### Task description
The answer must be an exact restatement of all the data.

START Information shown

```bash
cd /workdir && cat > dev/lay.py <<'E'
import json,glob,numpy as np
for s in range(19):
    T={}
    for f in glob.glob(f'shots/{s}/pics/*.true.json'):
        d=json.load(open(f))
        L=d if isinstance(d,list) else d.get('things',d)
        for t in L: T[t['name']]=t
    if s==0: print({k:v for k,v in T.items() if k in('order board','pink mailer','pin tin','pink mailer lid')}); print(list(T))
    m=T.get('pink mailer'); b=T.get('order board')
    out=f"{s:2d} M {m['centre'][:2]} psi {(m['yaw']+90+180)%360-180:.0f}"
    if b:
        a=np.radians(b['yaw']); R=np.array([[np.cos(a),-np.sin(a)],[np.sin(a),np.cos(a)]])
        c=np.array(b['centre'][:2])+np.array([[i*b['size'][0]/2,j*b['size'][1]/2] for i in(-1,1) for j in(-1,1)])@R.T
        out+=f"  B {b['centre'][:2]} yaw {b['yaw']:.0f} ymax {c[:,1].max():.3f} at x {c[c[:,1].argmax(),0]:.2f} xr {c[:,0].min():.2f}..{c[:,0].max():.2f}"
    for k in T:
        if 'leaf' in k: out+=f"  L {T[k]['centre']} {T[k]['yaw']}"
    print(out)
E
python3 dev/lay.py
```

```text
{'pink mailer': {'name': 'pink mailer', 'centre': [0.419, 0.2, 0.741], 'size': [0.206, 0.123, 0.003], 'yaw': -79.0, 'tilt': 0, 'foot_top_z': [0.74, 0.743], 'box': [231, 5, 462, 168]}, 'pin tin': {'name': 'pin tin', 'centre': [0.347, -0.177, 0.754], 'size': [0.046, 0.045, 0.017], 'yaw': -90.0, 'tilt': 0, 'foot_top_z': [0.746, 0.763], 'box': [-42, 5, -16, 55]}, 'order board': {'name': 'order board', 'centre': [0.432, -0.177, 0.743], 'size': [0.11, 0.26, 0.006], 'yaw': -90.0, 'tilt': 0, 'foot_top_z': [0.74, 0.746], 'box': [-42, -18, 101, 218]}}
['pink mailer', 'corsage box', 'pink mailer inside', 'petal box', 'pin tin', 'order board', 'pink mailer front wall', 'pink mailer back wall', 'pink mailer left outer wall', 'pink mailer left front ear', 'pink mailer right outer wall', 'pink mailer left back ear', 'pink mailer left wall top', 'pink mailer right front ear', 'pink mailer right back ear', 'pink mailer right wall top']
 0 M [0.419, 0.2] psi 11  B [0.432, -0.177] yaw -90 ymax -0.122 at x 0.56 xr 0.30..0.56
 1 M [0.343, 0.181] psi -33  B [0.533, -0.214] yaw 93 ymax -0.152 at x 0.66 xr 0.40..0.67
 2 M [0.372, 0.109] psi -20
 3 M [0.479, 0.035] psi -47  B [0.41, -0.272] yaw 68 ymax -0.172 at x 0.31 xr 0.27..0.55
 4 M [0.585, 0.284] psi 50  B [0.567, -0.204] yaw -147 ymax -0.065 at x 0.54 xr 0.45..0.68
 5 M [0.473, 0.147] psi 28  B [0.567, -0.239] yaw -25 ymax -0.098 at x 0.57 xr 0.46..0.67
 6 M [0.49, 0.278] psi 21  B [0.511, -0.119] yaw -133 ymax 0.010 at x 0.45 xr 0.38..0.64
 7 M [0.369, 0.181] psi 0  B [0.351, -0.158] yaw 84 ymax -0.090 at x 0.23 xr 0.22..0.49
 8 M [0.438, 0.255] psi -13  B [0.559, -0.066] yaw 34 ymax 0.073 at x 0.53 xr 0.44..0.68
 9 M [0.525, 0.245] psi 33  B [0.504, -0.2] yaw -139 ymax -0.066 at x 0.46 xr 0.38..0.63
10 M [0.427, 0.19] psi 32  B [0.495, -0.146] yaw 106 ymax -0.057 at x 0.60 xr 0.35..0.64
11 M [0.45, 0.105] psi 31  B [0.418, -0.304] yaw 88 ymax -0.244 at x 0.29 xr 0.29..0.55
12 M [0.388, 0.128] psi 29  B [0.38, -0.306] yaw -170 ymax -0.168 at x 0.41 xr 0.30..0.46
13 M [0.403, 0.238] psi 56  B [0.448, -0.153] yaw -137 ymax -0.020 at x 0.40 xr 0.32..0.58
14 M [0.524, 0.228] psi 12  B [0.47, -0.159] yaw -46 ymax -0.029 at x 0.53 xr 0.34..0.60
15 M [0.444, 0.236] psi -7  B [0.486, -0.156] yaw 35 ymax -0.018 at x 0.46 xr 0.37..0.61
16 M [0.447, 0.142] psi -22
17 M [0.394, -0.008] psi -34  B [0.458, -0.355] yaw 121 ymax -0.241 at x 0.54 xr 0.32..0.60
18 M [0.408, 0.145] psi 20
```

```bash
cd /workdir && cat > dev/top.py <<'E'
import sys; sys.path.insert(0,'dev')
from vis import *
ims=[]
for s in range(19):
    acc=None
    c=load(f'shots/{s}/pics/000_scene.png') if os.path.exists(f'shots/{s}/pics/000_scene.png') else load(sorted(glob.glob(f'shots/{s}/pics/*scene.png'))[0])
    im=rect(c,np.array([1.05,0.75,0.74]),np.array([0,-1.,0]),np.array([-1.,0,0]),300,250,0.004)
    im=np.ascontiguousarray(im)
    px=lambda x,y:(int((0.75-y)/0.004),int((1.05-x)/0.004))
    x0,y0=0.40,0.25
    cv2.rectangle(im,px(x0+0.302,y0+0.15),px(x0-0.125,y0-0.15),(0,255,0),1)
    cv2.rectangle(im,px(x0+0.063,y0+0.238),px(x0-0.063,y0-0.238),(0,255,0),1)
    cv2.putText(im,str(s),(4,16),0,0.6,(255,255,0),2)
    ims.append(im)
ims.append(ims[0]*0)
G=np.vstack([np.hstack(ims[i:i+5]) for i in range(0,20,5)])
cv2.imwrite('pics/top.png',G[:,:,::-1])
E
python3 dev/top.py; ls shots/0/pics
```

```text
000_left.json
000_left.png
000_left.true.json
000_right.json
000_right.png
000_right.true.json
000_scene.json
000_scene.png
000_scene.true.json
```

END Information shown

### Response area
```bash
cd /workdir && cat > dev/lay.py <<'E'
import json,glob,numpy as np
for s in range(19):
    T={}
    for f in glob.glob(f'shots/{s}/pics/*.true.json'):
        d=json.load(open(f))
        L=d if isinstance(d,list) else d.get('things',d)
        for t in L: T[t['name']]=t
    if s==0: print({k:v for k,v in T.items() if k in('order board','pink mailer','pin tin','pink mailer lid')}); print(list(T))
    m=T.get('pink mailer'); b=T.get('order board')
    out=f"{s:2d} M {m['centre'][:2]} psi {(m['yaw']+90+180)%360-180:.0f}"
    if b:
        a=np.radians(b['yaw']); R=np.array([[np.cos(a),-np.sin(a)],[np.sin(a),np.cos(a)]])
        c=np.array(b['centre'][:2])+np.array([[i*b['size'][0]/2,j*b['size'][1]/2] for i in(-1,1) for j in(-1,1)])@R.T
        out+=f"  B {b['centre'][:2]} yaw {b['yaw']:.0f} ymax {c[:,1].max():.3f} at x {c[c[:,1].argmax(),0]:.2f} xr {c[:,0].min():.2f}..{c[:,0].max():.2f}"
    for k in T:
        if 'leaf' in k: out+=f"  L {T[k]['centre']} {T[k]['yaw']}"
    print(out)
E
python3 dev/lay.py
```

```text
{'pink mailer': {'name': 'pink mailer', 'centre': [0.419, 0.2, 0.741], 'size': [0.206, 0.123, 0.003], 'yaw': -79.0, 'tilt': 0, 'foot_top_z': [0.74, 0.743], 'box': [231, 5, 462, 168]}, 'pin tin': {'name': 'pin tin', 'centre': [0.347, -0.177, 0.754], 'size': [0.046, 0.045, 0.017], 'yaw': -90.0, 'tilt': 0, 'foot_top_z': [0.746, 0.763], 'box': [-42, 5, -16, 55]}, 'order board': {'name': 'order board', 'centre': [0.432, -0.177, 0.743], 'size': [0.11, 0.26, 0.006], 'yaw': -90.0, 'tilt': 0, 'foot_top_z': [0.74, 0.746], 'box': [-42, -18, 101, 218]}}
['pink mailer', 'corsage box', 'pink mailer inside', 'petal box', 'pin tin', 'order board', 'pink mailer front wall', 'pink mailer back wall', 'pink mailer left outer wall', 'pink mailer left front ear', 'pink mailer right outer wall', 'pink mailer left back ear', 'pink mailer left wall top', 'pink mailer right front ear', 'pink mailer right back ear', 'pink mailer right wall top']
 0 M [0.419, 0.2] psi 11  B [0.432, -0.177] yaw -90 ymax -0.122 at x 0.56 xr 0.30..0.56
 1 M [0.343, 0.181] psi -33  B [0.533, -0.214] yaw 93 ymax -0.152 at x 0.66 xr 0.40..0.67
 2 M [0.372, 0.109] psi -20
 3 M [0.479, 0.035] psi -47  B [0.41, -0.272] yaw 68 ymax -0.172 at x 0.31 xr 0.27..0.55
 4 M [0.585, 0.284] psi 50  B [0.567, -0.204] yaw -147 ymax -0.065 at x 0.54 xr 0.45..0.68
 5 M [0.473, 0.147] psi 28  B [0.567, -0.239] yaw -25 ymax -0.098 at x 0.57 xr 0.46..0.67
 6 M [0.49, 0.278] psi 21  B [0.511, -0.119] yaw -133 ymax 0.010 at x 0.45 xr 0.38..0.64
 7 M [0.369, 0.181] psi 0  B [0.351, -0.158] yaw 84 ymax -0.090 at x 0.23 xr 0.22..0.49
 8 M [0.438, 0.255] psi -13  B [0.559, -0.066] yaw 34 ymax 0.073 at x 0.53 xr 0.44..0.68
 9 M [0.525, 0.245] psi 33  B [0.504, -0.2] yaw -139 ymax -0.066 at x 0.46 xr 0.38..0.63
10 M [0.427, 0.19] psi 32  B [0.495, -0.146] yaw 106 ymax -0.057 at x 0.60 xr 0.35..0.64
11 M [0.45, 0.105] psi 31  B [0.418, -0.304] yaw 88 ymax -0.244 at x 0.29 xr 0.29..0.55
12 M [0.388, 0.128] psi 29  B [0.38, -0.306] yaw -170 ymax -0.168 at x 0.41 xr 0.30..0.46
13 M [0.403, 0.238] psi 56  B [0.448, -0.153] yaw -137 ymax -0.020 at x 0.40 xr 0.32..0.58
14 M [0.524, 0.228] psi 12  B [0.47, -0.159] yaw -46 ymax -0.029 at x 0.53 xr 0.34..0.60
15 M [0.444, 0.236] psi -7  B [0.486, -0.156] yaw 35 ymax -0.018 at x 0.46 xr 0.37..0.61
16 M [0.447, 0.142] psi -22
17 M [0.394, -0.008] psi -34  B [0.458, -0.355] yaw 121 ymax -0.241 at x 0.54 xr 0.32..0.60
18 M [0.408, 0.145] psi 20
```

```bash
cd /workdir && cat > dev/top.py <<'E'
import sys; sys.path.insert(0,'dev')
from vis import *
ims=[]
for s in range(19):
    acc=None
    c=load(f'shots/{s}/pics/000_scene.png') if os.path.exists(f'shots/{s}/pics/000_scene.png') else load(sorted(glob.glob(f'shots/{s}/pics/*scene.png'))[0])
    im=rect(c,np.array([1.05,0.75,0.74]),np.array([0,-1.,0]),np.array([-1.,0,0]),300,250,0.004)
    im=np.ascontiguousarray(im)
    px=lambda x,y:(int((0.75-y)/0.004),int((1.05-x)/0.004))
    x0,y0=0.40,0.25
    cv2.rectangle(im,px(x0+0.302,y0+0.15),px(x0-0.125,y0-0.15),(0,255,0),1)
    cv2.rectangle(im,px(x0+0.063,y0+0.238),px(x0-0.063,y0-0.238),(0,255,0),1)
    cv2.putText(im,str(s),(4,16),0,0.6,(255,255,0),2)
    ims.append(im)
ims.append(ims[0]*0)
G=np.vstack([np.hstack(ims[i:i+5]) for i in range(0,20,5)])
cv2.imwrite('pics/top.png',G[:,:,::-1])
E
python3 dev/top.py; ls shots/0/pics
```

```text
000_left.json
000_left.png
000_left.true.json
000_right.json
000_right.png
000_right.true.json
000_scene.json
000_scene.png
000_scene.true.json
```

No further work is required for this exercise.